I was thinking I could crank out a list of things I think are beautiful, but I can't. Things I think are beautiful are so limited. I appreciate beauty but I also find there are other words which are much more apropos to describe so much. For example, I thought I would say that Sterling roses are beautiful. They are, but I think a better description would be fragile and exquisite. Princess cut diamonds are beautiful, but a better way to say it is sparkly and glamorous. My Wild West landscape is beautiful but a more accurate description would be haunting, picturesque, rolling, lonely.

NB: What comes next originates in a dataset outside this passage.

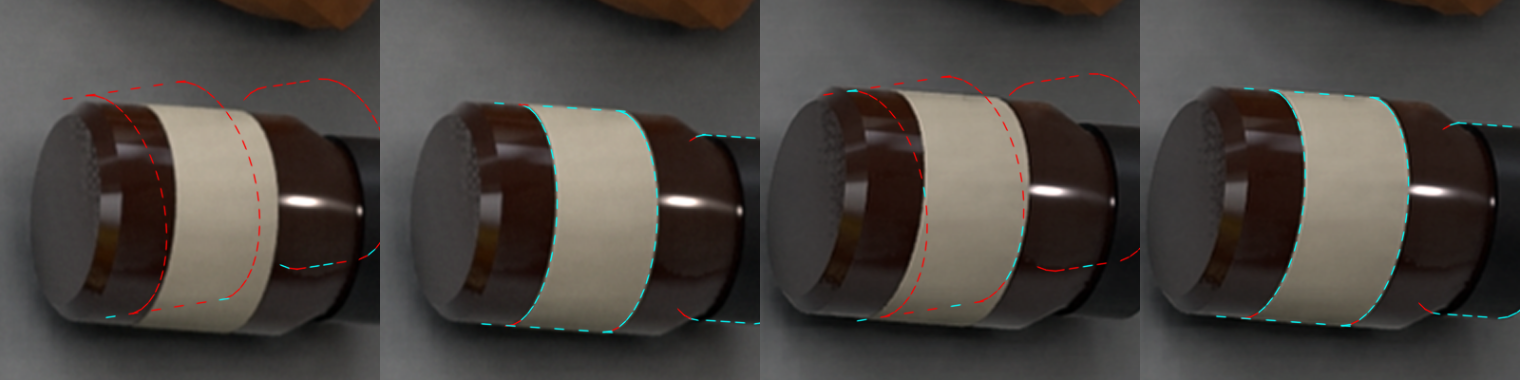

Love could be considered beautiful. But what is love? Someone once told me his one true love was this statuesque red headed woman. He saw her walking on the boardwalk. She stopped and scooped a dropped bottle for a baby, for a woman who was juggling several unruly children. The redhead did this and then smiled a Mona Lisa smile and floated on her way. She then smiled her smile at him and his heart stopped. She has haunted him forever and he "loves" her. This isn't how we often think of the beauty of love, a small candid moment that passes between 2 strangers. But, I think this is a beautiful story.

Easily we all know things that are not beautiful: flood, famine, disaster, blood, gore... These things are not full of beauty. We can always point our fingers and say "oh, that's so gross" or "that's so ugly." We know what beauty is not. I've always wondered why it's so easy to identify the grotesque.

Poets write about beautiful things like women, weather, flowers, love, babies... Most folks point at fine art or lush gardens as beauty, but beauty is as individual as we are. Who do we find beautiful? I think Charlize Theoron is beautiful in the traditional sense of the word, but there are those who would disagree. I love photography and I think many of Annie Leibovitz photographs are beautiful but I know many who disagree. I have a book of her pictures'; it's a theme coffee table book of women- famous, rich, poor, the common woman, young, old, different races and creeds, with clothes and without. I think this book is full of beautiful photographs. Someone visiting my house once picked it up, flipped through it and called it "lesbian porn." What?!? I feel it's a beautiful compilation of beautiful subjects taken by an amazingly talented photographer while someone else thinks of it as porn...

A friend of mine sent me pictures of himself. I love hands; hand are beautiful and erotic and sensual and sexy and... anyway...! He sent me pictures. I look at these in 2 ways. The erotic turn on part which I'm not talking about here. The other part I will. The pictures he sent are beautiful. Shot close with a sepia setting. The shadows, the light play of sun and darkness. The look on his face, the intensity in his eyes. The angle of his hands, the tilt of his head, the way the camera captured the curl of the hair on his arms, the glint of light on his earring, the tousled hair... I think it's the combination of the way he holds his hands and the look in his eyes and the lighting that reach right into my soul and move me, take my breath away. If it was hanging in a collection of photographs in a museum display, what would we say about the subject? About his hands, his eyes, his expression? He is beautiful, utterly beautiful, in this photograph.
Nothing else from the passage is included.